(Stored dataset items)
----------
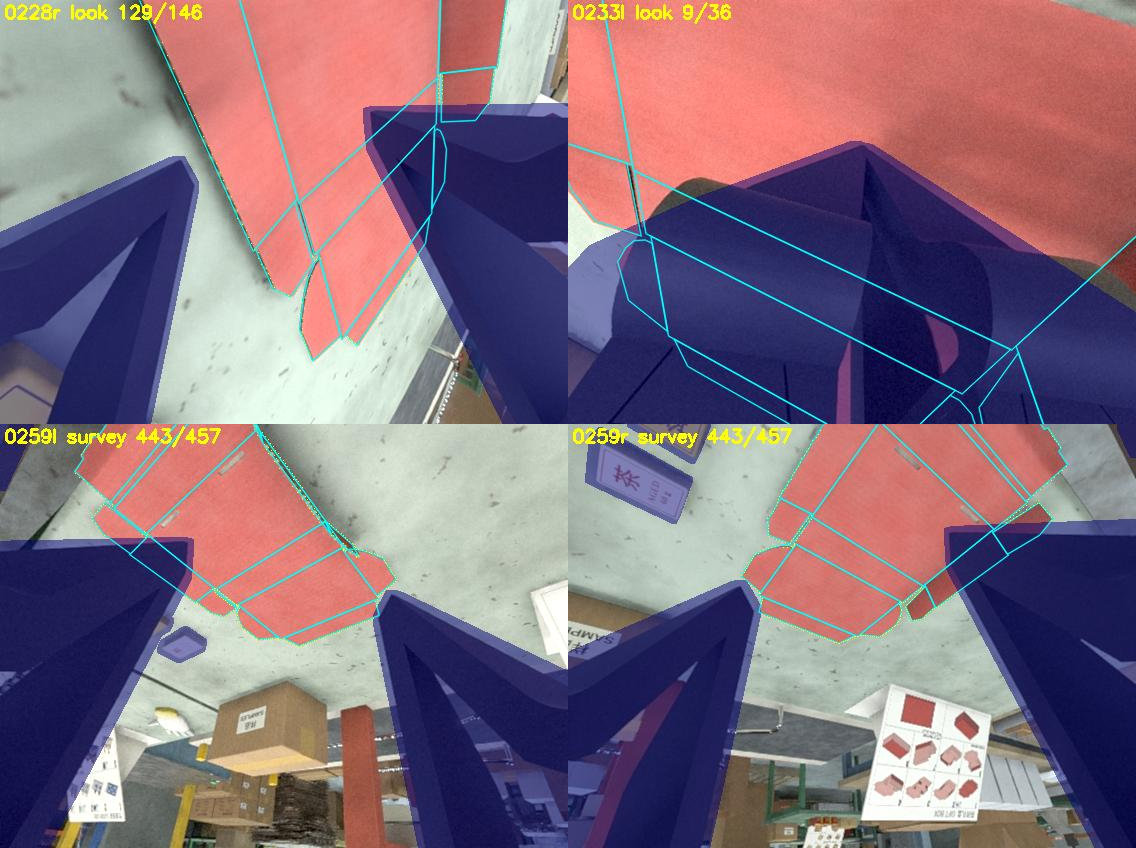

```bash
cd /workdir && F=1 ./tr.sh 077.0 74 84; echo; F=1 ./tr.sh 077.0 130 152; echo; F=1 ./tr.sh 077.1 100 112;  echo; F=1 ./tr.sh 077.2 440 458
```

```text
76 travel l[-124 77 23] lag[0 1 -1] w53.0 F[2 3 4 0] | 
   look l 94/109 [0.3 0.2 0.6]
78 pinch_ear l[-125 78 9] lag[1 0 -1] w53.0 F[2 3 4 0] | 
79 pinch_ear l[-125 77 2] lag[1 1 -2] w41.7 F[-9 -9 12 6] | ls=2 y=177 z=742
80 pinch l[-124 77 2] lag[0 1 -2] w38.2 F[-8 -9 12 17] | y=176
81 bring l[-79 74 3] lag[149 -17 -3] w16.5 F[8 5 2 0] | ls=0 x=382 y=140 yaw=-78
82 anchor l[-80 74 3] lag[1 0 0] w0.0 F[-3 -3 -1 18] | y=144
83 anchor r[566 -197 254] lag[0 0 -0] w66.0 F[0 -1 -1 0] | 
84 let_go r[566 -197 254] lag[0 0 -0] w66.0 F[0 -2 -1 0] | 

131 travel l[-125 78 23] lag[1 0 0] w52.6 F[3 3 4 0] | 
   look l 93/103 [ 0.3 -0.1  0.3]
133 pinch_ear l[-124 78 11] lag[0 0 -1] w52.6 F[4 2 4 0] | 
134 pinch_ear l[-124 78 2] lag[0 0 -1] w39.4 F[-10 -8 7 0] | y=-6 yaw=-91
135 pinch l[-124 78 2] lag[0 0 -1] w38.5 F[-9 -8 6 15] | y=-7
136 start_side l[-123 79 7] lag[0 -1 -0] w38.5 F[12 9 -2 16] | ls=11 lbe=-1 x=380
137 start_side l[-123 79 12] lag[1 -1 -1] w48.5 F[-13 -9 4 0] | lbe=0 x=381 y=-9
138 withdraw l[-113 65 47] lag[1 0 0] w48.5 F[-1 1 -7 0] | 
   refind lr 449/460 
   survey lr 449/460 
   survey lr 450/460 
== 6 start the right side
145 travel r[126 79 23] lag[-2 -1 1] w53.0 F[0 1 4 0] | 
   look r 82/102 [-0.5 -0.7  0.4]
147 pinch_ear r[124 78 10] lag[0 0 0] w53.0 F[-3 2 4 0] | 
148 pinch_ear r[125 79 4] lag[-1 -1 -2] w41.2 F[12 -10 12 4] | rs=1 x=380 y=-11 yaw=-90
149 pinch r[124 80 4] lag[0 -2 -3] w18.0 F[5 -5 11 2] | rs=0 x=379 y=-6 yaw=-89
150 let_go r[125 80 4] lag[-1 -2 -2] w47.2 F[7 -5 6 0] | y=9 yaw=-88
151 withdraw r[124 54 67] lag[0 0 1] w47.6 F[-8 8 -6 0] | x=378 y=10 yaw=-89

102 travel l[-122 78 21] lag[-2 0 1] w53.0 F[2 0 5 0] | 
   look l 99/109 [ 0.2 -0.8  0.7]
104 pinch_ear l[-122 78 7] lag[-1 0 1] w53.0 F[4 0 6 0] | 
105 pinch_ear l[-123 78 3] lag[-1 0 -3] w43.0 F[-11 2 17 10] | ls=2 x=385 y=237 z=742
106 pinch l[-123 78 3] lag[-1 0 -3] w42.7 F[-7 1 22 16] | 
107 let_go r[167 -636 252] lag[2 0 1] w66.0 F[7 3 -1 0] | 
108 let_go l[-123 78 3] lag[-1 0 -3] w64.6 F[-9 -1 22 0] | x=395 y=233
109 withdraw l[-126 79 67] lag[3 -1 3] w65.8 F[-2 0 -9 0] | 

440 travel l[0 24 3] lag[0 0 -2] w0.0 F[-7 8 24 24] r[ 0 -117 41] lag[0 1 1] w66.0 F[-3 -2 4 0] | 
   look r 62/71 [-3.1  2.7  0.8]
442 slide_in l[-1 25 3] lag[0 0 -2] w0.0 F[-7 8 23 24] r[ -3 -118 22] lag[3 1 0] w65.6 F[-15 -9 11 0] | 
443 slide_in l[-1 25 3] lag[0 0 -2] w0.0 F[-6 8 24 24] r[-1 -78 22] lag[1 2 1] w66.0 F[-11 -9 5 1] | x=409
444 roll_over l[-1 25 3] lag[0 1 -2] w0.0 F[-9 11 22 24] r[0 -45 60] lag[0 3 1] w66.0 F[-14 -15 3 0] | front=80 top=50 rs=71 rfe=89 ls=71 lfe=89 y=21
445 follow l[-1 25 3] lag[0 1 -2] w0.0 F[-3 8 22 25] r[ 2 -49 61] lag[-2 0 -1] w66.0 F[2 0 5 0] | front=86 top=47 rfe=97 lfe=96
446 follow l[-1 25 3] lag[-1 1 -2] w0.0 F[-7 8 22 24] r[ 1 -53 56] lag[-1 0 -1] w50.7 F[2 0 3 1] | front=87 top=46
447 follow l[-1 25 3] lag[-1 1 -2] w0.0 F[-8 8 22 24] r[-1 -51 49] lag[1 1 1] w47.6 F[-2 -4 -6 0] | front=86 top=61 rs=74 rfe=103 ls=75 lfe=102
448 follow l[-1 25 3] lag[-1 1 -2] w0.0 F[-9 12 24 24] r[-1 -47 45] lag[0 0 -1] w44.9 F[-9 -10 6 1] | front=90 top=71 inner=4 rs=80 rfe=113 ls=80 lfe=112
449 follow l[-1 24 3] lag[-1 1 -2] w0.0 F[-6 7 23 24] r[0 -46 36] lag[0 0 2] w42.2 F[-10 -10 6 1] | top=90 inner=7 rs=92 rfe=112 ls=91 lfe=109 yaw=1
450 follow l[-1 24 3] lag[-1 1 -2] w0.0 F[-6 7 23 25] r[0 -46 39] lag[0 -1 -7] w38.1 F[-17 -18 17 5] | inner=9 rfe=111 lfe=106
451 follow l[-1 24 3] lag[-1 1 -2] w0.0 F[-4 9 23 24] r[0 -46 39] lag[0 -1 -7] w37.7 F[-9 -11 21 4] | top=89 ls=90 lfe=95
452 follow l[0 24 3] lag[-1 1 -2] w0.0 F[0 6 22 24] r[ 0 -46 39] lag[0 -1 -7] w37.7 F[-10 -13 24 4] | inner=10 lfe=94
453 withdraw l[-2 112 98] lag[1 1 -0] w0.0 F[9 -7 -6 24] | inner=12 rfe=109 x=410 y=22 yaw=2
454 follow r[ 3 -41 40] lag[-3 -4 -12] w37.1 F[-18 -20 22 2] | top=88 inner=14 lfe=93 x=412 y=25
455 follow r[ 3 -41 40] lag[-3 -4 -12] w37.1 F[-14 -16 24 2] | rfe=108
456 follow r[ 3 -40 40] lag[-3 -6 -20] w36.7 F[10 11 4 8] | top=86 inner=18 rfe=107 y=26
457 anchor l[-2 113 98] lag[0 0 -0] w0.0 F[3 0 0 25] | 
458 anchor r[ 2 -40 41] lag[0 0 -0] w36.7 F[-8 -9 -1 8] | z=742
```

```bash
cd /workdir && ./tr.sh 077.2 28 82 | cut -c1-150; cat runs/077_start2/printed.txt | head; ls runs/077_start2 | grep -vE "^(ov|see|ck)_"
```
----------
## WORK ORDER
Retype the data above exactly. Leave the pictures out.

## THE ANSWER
```bash
cd /workdir && F=1 ./tr.sh 077.0 74 84; echo; F=1 ./tr.sh 077.0 130 152; echo; F=1 ./tr.sh 077.1 100 112;  echo; F=1 ./tr.sh 077.2 440 458
```

```text
76 travel l[-124 77 23] lag[0 1 -1] w53.0 F[2 3 4 0] | 
   look l 94/109 [0.3 0.2 0.6]
78 pinch_ear l[-125 78 9] lag[1 0 -1] w53.0 F[2 3 4 0] | 
79 pinch_ear l[-125 77 2] lag[1 1 -2] w41.7 F[-9 -9 12 6] | ls=2 y=177 z=742
80 pinch l[-124 77 2] lag[0 1 -2] w38.2 F[-8 -9 12 17] | y=176
81 bring l[-79 74 3] lag[149 -17 -3] w16.5 F[8 5 2 0] | ls=0 x=382 y=140 yaw=-78
82 anchor l[-80 74 3] lag[1 0 0] w0.0 F[-3 -3 -1 18] | y=144
83 anchor r[566 -197 254] lag[0 0 -0] w66.0 F[0 -1 -1 0] | 
84 let_go r[566 -197 254] lag[0 0 -0] w66.0 F[0 -2 -1 0] | 

131 travel l[-125 78 23] lag[1 0 0] w52.6 F[3 3 4 0] | 
   look l 93/103 [ 0.3 -0.1  0.3]
133 pinch_ear l[-124 78 11] lag[0 0 -1] w52.6 F[4 2 4 0] | 
134 pinch_ear l[-124 78 2] lag[0 0 -1] w39.4 F[-10 -8 7 0] | y=-6 yaw=-91
135 pinch l[-124 78 2] lag[0 0 -1] w38.5 F[-9 -8 6 15] | y=-7
136 start_side l[-123 79 7] lag[0 -1 -0] w38.5 F[12 9 -2 16] | ls=11 lbe=-1 x=380
137 start_side l[-123 79 12] lag[1 -1 -1] w48.5 F[-13 -9 4 0] | lbe=0 x=381 y=-9
138 withdraw l[-113 65 47] lag[1 0 0] w48.5 F[-1 1 -7 0] | 
   refind lr 449/460 
   survey lr 449/460 
   survey lr 450/460 
== 6 start the right side
145 travel r[126 79 23] lag[-2 -1 1] w53.0 F[0 1 4 0] | 
   look r 82/102 [-0.5 -0.7  0.4]
147 pinch_ear r[124 78 10] lag[0 0 0] w53.0 F[-3 2 4 0] | 
148 pinch_ear r[125 79 4] lag[-1 -1 -2] w41.2 F[12 -10 12 4] | rs=1 x=380 y=-11 yaw=-90
149 pinch r[124 80 4] lag[0 -2 -3] w18.0 F[5 -5 11 2] | rs=0 x=379 y=-6 yaw=-89
150 let_go r[125 80 4] lag[-1 -2 -2] w47.2 F[7 -5 6 0] | y=9 yaw=-88
151 withdraw r[124 54 67] lag[0 0 1] w47.6 F[-8 8 -6 0] | x=378 y=10 yaw=-89

102 travel l[-122 78 21] lag[-2 0 1] w53.0 F[2 0 5 0] | 
   look l 99/109 [ 0.2 -0.8  0.7]
104 pinch_ear l[-122 78 7] lag[-1 0 1] w53.0 F[4 0 6 0] | 
105 pinch_ear l[-123 78 3] lag[-1 0 -3] w43.0 F[-11 2 17 10] | ls=2 x=385 y=237 z=742
106 pinch l[-123 78 3] lag[-1 0 -3] w42.7 F[-7 1 22 16] | 
107 let_go r[167 -636 252] lag[2 0 1] w66.0 F[7 3 -1 0] | 
108 let_go l[-123 78 3] lag[-1 0 -3] w64.6 F[-9 -1 22 0] | x=395 y=233
109 withdraw l[-126 79 67] lag[3 -1 3] w65.8 F[-2 0 -9 0] | 

440 travel l[0 24 3] lag[0 0 -2] w0.0 F[-7 8 24 24] r[ 0 -117 41] lag[0 1 1] w66.0 F[-3 -2 4 0] | 
   look r 62/71 [-3.1  2.7  0.8]
442 slide_in l[-1 25 3] lag[0 0 -2] w0.0 F[-7 8 23 24] r[ -3 -118 22] lag[3 1 0] w65.6 F[-15 -9 11 0] | 
443 slide_in l[-1 25 3] lag[0 0 -2] w0.0 F[-6 8 24 24] r[-1 -78 22] lag[1 2 1] w66.0 F[-11 -9 5 1] | x=409
444 roll_over l[-1 25 3] lag[0 1 -2] w0.0 F[-9 11 22 24] r[0 -45 60] lag[0 3 1] w66.0 F[-14 -15 3 0] | front=80 top=50 rs=71 rfe=89 ls=71 lfe=89 y=21
445 follow l[-1 25 3] lag[0 1 -2] w0.0 F[-3 8 22 25] r[ 2 -49 61] lag[-2 0 -1] w66.0 F[2 0 5 0] | front=86 top=47 rfe=97 lfe=96
446 follow l[-1 25 3] lag[-1 1 -2] w0.0 F[-7 8 22 24] r[ 1 -53 56] lag[-1 0 -1] w50.7 F[2 0 3 1] | front=87 top=46
447 follow l[-1 25 3] lag[-1 1 -2] w0.0 F[-8 8 22 24] r[-1 -51 49] lag[1 1 1] w47.6 F[-2 -4 -6 0] | front=86 top=61 rs=74 rfe=103 ls=75 lfe=102
448 follow l[-1 25 3] lag[-1 1 -2] w0.0 F[-9 12 24 24] r[-1 -47 45] lag[0 0 -1] w44.9 F[-9 -10 6 1] | front=90 top=71 inner=4 rs=80 rfe=113 ls=80 lfe=112
449 follow l[-1 24 3] lag[-1 1 -2] w0.0 F[-6 7 23 24] r[0 -46 36] lag[0 0 2] w42.2 F[-10 -10 6 1] | top=90 inner=7 rs=92 rfe=112 ls=91 lfe=109 yaw=1
450 follow l[-1 24 3] lag[-1 1 -2] w0.0 F[-6 7 23 25] r[0 -46 39] lag[0 -1 -7] w38.1 F[-17 -18 17 5] | inner=9 rfe=111 lfe=106
451 follow l[-1 24 3] lag[-1 1 -2] w0.0 F[-4 9 23 24] r[0 -46 39] lag[0 -1 -7] w37.7 F[-9 -11 21 4] | top=89 ls=90 lfe=95
452 follow l[0 24 3] lag[-1 1 -2] w0.0 F[0 6 22 24] r[ 0 -46 39] lag[0 -1 -7] w37.7 F[-10 -13 24 4] | inner=10 lfe=94
453 withdraw l[-2 112 98] lag[1 1 -0] w0.0 F[9 -7 -6 24] | inner=12 rfe=109 x=410 y=22 yaw=2
454 follow r[ 3 -41 40] lag[-3 -4 -12] w37.1 F[-18 -20 22 2] | top=88 inner=14 lfe=93 x=412 y=25
455 follow r[ 3 -41 40] lag[-3 -4 -12] w37.1 F[-14 -16 24 2] | rfe=108
456 follow r[ 3 -40 40] lag[-3 -6 -20] w36.7 F[10 11 4 8] | top=86 inner=18 rfe=107 y=26
457 anchor l[-2 113 98] lag[0 0 -0] w0.0 F[3 0 0 25] | 
458 anchor r[ 2 -40 41] lag[0 0 -0] w36.7 F[-8 -9 -1 8] | z=742
```

```bash
cd /workdir && ./tr.sh 077.2 28 82 | cut -c1-150; cat runs/077_start2/printed.txt | head; ls runs/077_start2 | grep -vE "^(ov|see|ck)_"
```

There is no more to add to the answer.